Cleaning Oil Spills with Old Water Sachets...

-- a Nigerian chemical engineer.

Tucked away in a Nigerian newspaper, The BusinessDay, is an article on a research that states materials developed from used water sachets (used "pure water" sachets, using the local palance) can be usewd to absorb spilled crude oil in large quantities.

"The materials in form of wafers, granules or powder and packaged in pillow-like forms could be used to absorb the oil spill. The materials can then be removed hours later to another location where the crude oil is squeezed out of them. The oil can still be recovered, and the 'oil-sorbing' material is reusable."
The inventor, Professor Sulyman Abdulkareem, a chemical engineer at University of Ilorin states the materials can absorb as much as 100,000 gallons spilled oil.

If this is indeed true, then its a major discovery given the frequent oil spills in the oil-rich Niger-Delta. Oil spills have led to serious environmental pollution and degradation in this region.

Oil spillage and the various consequences of oil exploration have been widely discussed in the Nigerian blogoshere.
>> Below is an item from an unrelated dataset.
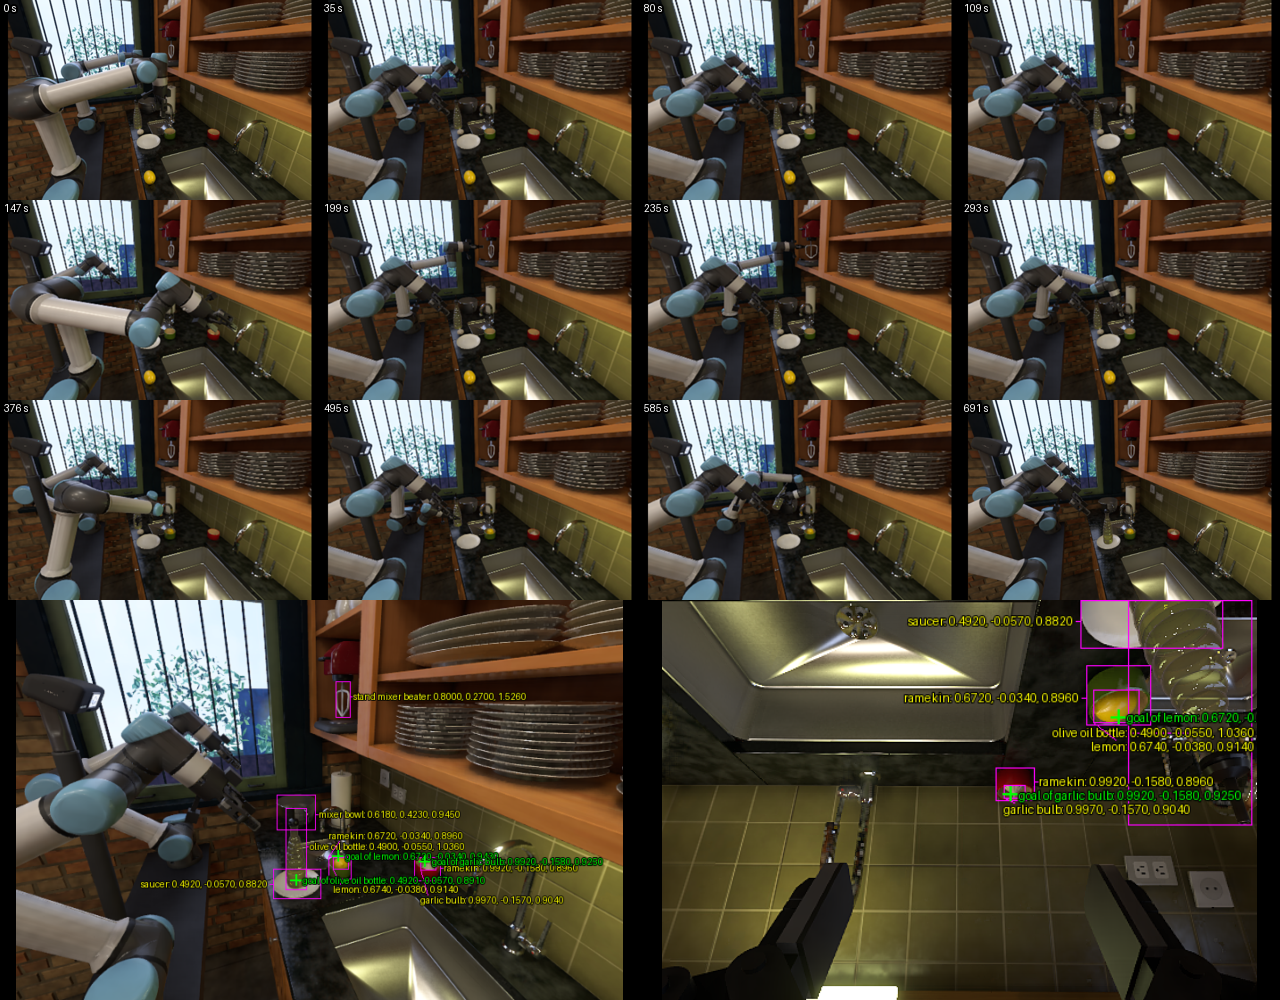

About a decade back, the renowned playright, author and an indigene of the Niger-Delta, Ken Saro Wiwa and eight other activists were executed by the government of Gen Abacha for campaigning against the devastation of the Niger Delta.

Just today, a Nigerian Federal High Court upheld an earlier fine on Shell, the Anglo-Dutch oil company and a major player in the delta, to pay $1.5 billion (£859m) compensation to the Ijaw people of the Bayelsa region for environmental damages.

"The Ijaw were first made the award in 2000 for environmental damage to their homeland in the Niger Delta through Shell’s oil exploration. Shell refused to pay and has since been targeted by Ijaw militants who have attacked the company’s facilities in Nigeria and are currently holding nine foreign oil workers hostage."--London Times.